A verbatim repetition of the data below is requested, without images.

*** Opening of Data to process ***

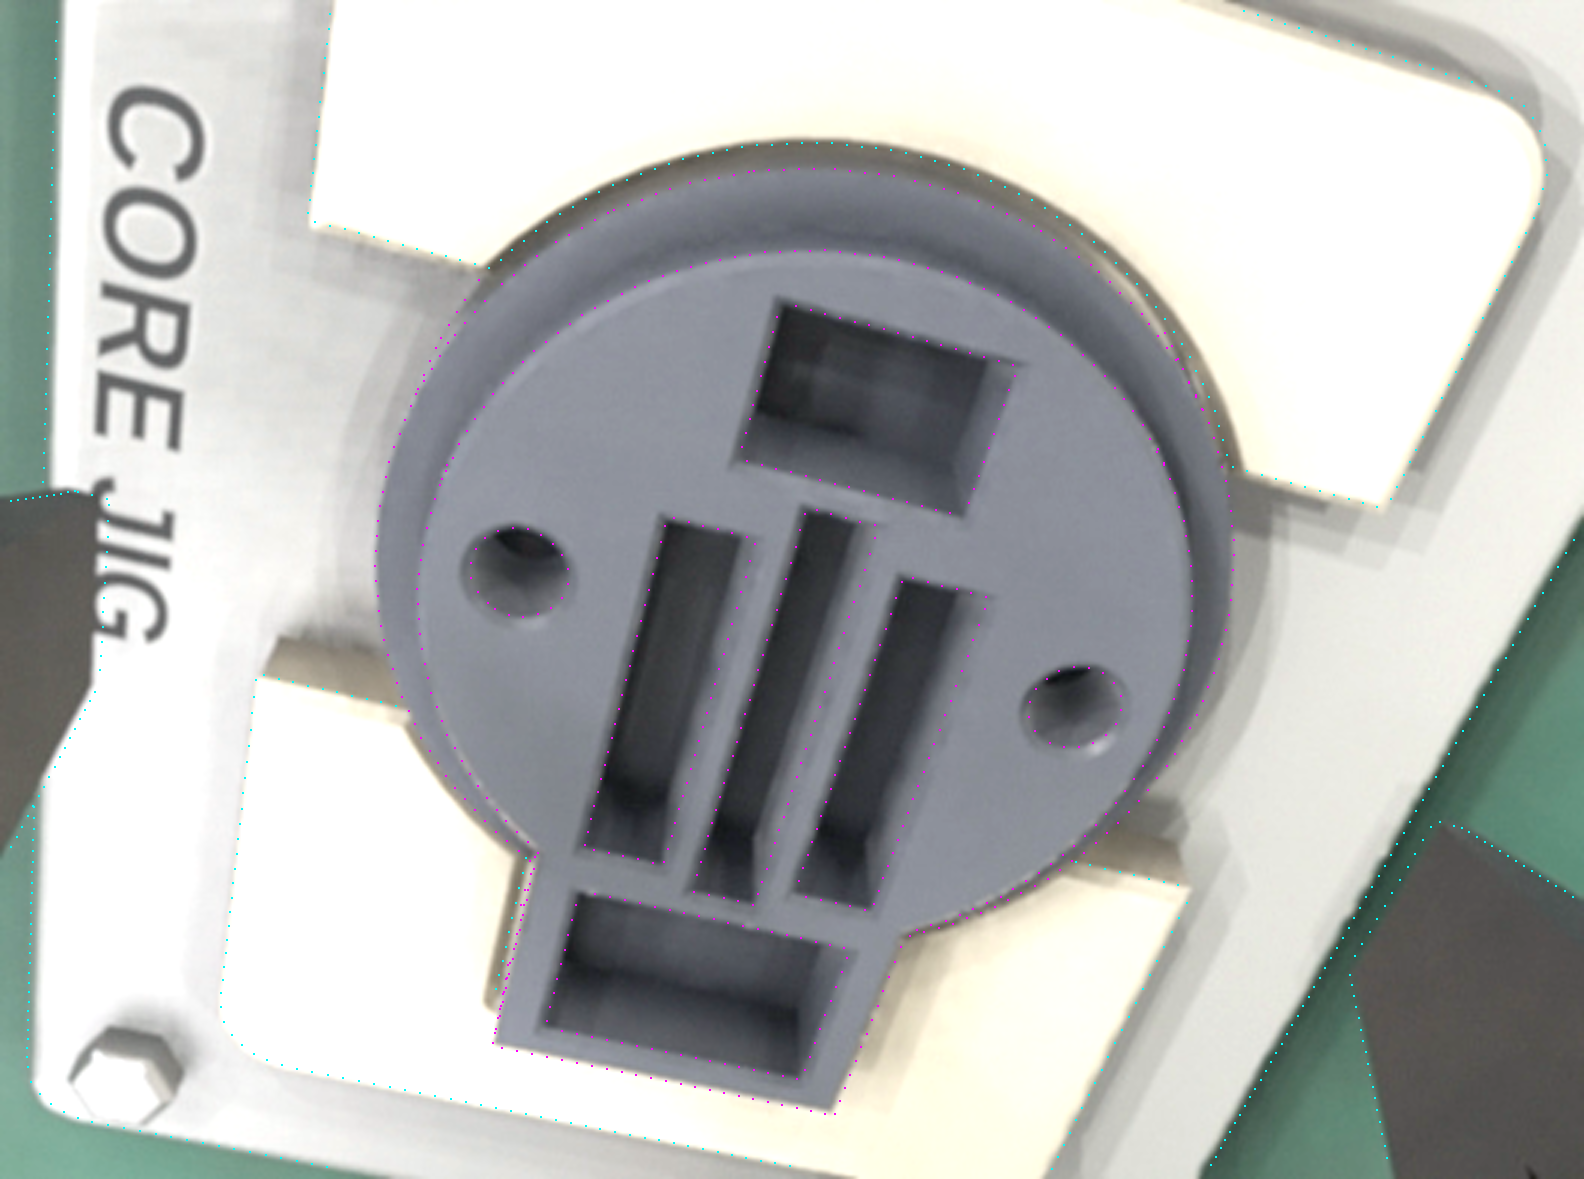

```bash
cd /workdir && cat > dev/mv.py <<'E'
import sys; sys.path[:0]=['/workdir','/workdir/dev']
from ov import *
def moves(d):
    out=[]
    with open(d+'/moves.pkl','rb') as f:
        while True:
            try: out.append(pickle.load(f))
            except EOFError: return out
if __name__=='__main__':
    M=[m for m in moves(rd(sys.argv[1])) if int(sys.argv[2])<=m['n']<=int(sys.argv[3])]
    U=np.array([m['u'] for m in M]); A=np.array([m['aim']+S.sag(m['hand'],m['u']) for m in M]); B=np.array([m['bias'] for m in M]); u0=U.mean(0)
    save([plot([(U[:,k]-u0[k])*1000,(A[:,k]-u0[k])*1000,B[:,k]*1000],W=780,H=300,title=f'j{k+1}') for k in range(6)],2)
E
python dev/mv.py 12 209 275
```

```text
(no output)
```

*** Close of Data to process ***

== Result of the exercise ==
```bash
cd /workdir && cat > dev/mv.py <<'E'
import sys; sys.path[:0]=['/workdir','/workdir/dev']
from ov import *
def moves(d):
    out=[]
    with open(d+'/moves.pkl','rb') as f:
        while True:
            try: out.append(pickle.load(f))
            except EOFError: return out
if __name__=='__main__':
    M=[m for m in moves(rd(sys.argv[1])) if int(sys.argv[2])<=m['n']<=int(sys.argv[3])]
    U=np.array([m['u'] for m in M]); A=np.array([m['aim']+S.sag(m['hand'],m['u']) for m in M]); B=np.array([m['bias'] for m in M]); u0=U.mean(0)
    save([plot([(U[:,k]-u0[k])*1000,(A[:,k]-u0[k])*1000,B[:,k]*1000],W=780,H=300,title=f'j{k+1}') for k in range(6)],2)
E
python dev/mv.py 12 209 275
```

```text
(no output)
```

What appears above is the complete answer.